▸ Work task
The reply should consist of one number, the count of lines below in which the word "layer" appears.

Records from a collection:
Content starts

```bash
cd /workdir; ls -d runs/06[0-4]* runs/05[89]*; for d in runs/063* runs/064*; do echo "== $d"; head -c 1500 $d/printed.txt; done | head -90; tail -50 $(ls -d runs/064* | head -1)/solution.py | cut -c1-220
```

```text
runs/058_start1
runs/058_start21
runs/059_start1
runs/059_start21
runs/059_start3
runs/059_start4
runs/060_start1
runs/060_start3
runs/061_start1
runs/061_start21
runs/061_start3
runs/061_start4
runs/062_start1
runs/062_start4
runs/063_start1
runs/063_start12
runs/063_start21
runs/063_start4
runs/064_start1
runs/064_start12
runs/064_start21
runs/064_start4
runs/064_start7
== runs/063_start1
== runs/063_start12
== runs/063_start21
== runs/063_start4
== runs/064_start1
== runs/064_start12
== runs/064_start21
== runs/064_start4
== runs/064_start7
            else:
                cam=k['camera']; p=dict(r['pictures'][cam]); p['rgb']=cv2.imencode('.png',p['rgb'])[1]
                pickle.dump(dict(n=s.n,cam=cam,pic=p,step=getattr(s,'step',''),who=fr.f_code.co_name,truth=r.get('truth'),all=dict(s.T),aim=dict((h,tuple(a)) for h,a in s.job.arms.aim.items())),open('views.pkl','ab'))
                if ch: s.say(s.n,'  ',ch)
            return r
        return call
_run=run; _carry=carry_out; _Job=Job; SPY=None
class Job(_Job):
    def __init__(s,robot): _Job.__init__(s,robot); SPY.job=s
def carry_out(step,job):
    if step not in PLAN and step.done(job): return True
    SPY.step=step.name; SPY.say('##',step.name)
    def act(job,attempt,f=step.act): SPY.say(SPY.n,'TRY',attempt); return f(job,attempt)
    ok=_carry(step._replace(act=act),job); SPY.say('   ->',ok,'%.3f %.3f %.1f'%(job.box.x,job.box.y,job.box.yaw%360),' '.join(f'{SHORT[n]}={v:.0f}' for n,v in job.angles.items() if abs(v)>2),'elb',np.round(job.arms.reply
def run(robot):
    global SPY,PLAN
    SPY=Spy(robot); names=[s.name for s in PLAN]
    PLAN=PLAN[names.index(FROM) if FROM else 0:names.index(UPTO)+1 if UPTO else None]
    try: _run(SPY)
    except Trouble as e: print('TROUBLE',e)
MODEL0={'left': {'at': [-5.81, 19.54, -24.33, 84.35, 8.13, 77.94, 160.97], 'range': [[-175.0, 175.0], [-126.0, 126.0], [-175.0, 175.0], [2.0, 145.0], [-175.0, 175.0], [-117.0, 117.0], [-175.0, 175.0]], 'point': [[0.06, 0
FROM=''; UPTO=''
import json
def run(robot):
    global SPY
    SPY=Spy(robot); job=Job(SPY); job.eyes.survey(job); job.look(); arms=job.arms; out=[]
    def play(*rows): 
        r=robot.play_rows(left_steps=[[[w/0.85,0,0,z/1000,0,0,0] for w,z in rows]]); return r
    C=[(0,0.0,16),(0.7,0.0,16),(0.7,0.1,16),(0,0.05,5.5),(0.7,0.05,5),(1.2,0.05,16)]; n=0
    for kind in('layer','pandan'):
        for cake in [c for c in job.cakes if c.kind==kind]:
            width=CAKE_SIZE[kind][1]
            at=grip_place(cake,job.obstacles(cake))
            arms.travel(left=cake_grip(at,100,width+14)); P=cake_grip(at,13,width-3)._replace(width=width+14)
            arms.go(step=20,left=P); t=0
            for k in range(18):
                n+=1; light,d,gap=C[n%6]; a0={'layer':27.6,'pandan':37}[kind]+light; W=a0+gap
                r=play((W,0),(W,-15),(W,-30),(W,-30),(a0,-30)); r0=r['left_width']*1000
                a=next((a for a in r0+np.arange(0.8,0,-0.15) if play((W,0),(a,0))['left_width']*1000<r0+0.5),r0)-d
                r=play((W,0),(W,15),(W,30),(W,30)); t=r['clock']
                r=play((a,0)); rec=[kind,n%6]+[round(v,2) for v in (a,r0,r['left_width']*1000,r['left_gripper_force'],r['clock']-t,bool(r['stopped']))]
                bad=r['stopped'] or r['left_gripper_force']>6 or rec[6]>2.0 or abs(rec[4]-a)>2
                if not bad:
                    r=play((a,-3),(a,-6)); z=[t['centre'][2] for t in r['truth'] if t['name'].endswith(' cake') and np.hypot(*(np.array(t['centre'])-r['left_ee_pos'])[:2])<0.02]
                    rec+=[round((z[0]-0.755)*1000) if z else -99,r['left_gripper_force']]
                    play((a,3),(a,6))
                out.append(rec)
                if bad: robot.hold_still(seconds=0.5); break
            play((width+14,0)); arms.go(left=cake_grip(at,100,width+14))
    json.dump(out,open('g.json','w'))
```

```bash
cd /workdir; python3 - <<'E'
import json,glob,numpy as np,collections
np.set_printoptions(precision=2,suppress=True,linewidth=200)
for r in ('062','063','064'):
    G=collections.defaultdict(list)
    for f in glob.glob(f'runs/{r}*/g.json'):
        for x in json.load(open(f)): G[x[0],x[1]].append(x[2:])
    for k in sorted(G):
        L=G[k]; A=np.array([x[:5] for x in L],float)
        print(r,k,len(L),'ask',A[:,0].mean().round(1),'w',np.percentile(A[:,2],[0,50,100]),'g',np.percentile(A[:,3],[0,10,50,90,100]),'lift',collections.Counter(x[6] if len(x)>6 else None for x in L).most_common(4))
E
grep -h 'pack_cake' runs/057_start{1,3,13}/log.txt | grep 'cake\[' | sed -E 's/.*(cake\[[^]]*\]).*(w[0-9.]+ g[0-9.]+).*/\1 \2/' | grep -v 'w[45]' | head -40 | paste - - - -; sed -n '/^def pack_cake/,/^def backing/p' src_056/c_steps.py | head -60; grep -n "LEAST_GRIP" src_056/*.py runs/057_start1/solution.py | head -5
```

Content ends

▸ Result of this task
2